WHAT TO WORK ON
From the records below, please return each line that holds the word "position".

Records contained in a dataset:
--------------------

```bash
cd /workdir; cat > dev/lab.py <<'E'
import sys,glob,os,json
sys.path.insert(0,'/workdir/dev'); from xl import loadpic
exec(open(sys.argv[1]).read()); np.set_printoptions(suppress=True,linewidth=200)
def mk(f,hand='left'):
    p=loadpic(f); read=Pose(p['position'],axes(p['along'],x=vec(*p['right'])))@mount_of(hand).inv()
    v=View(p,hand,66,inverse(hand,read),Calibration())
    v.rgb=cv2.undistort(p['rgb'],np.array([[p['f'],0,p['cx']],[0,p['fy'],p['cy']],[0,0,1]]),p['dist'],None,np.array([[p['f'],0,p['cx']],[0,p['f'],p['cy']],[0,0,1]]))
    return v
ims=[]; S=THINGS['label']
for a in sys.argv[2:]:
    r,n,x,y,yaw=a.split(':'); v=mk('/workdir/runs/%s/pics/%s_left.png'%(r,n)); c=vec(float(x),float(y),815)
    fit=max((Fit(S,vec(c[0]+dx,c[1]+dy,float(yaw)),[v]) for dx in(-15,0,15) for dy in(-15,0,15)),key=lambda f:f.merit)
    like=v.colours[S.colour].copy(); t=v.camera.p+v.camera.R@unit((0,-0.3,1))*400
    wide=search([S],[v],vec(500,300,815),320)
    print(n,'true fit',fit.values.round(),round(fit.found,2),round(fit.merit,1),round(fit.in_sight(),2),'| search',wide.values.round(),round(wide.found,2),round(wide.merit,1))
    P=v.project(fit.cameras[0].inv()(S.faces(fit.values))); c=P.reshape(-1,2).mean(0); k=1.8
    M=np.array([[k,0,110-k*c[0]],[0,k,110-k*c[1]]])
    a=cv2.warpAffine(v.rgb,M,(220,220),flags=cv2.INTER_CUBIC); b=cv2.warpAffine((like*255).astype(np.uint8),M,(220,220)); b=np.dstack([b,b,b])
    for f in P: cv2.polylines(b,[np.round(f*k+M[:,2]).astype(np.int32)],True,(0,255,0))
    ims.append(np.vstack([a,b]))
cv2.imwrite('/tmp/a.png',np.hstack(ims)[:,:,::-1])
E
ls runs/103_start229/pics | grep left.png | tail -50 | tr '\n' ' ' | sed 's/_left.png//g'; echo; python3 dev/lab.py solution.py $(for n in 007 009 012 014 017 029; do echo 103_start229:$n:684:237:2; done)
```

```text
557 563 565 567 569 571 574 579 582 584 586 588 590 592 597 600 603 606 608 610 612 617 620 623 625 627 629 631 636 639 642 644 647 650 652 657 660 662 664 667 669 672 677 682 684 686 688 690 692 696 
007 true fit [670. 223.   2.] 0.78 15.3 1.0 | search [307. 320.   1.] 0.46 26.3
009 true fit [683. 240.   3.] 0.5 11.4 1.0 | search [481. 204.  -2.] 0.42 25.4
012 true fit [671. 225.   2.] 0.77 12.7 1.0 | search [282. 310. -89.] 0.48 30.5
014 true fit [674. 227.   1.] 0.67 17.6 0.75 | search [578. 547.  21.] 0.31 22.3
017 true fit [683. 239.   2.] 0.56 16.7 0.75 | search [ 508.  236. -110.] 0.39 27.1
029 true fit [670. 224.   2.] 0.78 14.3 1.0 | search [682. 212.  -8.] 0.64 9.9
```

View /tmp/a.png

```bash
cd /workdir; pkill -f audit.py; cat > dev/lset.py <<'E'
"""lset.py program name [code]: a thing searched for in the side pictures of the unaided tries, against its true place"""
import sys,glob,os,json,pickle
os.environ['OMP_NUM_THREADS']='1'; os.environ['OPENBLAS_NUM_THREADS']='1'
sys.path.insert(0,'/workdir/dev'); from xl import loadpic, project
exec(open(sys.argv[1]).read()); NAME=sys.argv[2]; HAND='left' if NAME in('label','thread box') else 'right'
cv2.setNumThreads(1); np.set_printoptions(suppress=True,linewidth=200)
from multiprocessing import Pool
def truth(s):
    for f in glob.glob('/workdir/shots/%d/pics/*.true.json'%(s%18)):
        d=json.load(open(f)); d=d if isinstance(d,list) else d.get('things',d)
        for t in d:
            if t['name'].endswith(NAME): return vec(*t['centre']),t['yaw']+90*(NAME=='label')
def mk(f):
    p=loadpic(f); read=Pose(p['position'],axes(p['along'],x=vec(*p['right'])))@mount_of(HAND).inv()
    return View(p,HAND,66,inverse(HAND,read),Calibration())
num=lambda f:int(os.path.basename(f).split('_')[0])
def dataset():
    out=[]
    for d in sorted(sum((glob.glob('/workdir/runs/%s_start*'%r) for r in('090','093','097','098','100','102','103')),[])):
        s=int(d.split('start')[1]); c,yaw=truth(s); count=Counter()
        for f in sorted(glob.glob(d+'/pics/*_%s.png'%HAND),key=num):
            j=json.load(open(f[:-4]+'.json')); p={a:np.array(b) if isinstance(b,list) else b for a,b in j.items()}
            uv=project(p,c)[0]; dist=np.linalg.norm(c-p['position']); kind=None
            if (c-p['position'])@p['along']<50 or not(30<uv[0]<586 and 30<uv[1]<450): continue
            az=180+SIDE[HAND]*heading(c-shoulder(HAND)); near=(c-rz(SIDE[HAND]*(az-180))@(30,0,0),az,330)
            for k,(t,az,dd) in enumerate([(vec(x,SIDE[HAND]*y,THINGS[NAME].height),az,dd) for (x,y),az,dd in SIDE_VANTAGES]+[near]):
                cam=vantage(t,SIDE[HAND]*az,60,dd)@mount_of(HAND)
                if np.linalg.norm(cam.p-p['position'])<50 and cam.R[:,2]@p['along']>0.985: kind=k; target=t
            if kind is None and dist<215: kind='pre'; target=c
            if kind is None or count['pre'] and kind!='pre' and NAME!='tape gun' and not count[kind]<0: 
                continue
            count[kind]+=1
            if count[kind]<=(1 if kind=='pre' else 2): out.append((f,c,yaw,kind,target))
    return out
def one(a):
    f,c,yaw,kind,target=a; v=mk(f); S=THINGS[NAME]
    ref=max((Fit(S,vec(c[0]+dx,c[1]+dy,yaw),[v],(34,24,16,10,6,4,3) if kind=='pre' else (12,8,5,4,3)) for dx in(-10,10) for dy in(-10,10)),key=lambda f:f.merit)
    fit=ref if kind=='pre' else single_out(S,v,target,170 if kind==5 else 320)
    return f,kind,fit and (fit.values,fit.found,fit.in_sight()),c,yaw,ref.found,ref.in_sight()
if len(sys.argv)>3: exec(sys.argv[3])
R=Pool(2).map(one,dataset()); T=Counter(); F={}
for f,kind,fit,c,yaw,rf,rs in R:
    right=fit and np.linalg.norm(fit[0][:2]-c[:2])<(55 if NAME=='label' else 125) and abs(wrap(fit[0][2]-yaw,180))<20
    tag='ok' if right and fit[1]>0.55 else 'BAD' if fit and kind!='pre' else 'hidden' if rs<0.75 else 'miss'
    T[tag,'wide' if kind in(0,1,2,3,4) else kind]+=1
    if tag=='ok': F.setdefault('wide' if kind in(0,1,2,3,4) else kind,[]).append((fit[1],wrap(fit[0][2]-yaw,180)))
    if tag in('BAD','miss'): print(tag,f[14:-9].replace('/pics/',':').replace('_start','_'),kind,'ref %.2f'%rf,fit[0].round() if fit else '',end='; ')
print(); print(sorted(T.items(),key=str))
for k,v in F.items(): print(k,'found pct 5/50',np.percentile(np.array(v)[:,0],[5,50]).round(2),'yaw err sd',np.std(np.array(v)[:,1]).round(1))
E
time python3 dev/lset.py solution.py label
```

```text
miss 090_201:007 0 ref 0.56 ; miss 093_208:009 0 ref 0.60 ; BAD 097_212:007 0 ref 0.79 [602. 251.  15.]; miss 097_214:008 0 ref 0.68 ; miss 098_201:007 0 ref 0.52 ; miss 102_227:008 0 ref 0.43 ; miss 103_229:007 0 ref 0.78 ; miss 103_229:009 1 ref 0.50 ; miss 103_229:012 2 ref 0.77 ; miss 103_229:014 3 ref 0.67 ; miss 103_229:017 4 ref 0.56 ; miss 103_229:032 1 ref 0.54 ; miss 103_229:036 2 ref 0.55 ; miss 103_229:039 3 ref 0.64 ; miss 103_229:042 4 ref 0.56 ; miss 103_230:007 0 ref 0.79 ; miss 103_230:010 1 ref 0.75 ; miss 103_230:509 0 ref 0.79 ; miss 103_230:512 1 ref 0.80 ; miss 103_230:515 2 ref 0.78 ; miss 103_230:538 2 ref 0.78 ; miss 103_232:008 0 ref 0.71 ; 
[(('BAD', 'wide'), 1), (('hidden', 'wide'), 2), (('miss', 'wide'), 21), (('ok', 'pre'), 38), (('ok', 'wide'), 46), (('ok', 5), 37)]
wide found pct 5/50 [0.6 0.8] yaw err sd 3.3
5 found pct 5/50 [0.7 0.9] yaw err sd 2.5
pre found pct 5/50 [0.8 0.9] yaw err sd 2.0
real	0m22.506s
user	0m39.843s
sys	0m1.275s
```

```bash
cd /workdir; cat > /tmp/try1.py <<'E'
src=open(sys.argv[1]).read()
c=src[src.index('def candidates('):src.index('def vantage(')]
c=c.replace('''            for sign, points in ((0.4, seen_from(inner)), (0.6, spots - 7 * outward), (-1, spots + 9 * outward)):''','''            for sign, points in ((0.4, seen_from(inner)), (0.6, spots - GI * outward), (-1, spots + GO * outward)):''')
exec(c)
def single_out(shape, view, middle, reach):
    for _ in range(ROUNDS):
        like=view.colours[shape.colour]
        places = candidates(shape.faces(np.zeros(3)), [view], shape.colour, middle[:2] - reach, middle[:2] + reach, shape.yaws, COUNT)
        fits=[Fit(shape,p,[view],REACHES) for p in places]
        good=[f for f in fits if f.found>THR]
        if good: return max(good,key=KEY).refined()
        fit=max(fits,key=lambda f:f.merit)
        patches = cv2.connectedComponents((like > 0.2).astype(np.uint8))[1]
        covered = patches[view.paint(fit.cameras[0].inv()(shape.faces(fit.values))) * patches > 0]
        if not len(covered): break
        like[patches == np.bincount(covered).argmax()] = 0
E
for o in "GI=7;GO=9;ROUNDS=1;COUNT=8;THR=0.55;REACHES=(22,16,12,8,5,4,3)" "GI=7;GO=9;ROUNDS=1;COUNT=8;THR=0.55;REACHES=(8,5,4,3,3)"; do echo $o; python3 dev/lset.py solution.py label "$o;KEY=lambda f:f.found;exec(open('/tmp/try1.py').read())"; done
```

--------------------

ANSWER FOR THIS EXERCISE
    p=loadpic(f); read=Pose(p['position'],axes(p['along'],x=vec(*p['right'])))@mount_of(hand).inv()
    p=loadpic(f); read=Pose(p['position'],axes(p['along'],x=vec(*p['right'])))@mount_of(HAND).inv()
            uv=project(p,c)[0]; dist=np.linalg.norm(c-p['position']); kind=None
            if (c-p['position'])@p['along']<50 or not(30<uv[0]<586 and 30<uv[1]<450): continue
                if np.linalg.norm(cam.p-p['position'])<50 and cam.R[:,2]@p['along']>0.985: kind=k; target=t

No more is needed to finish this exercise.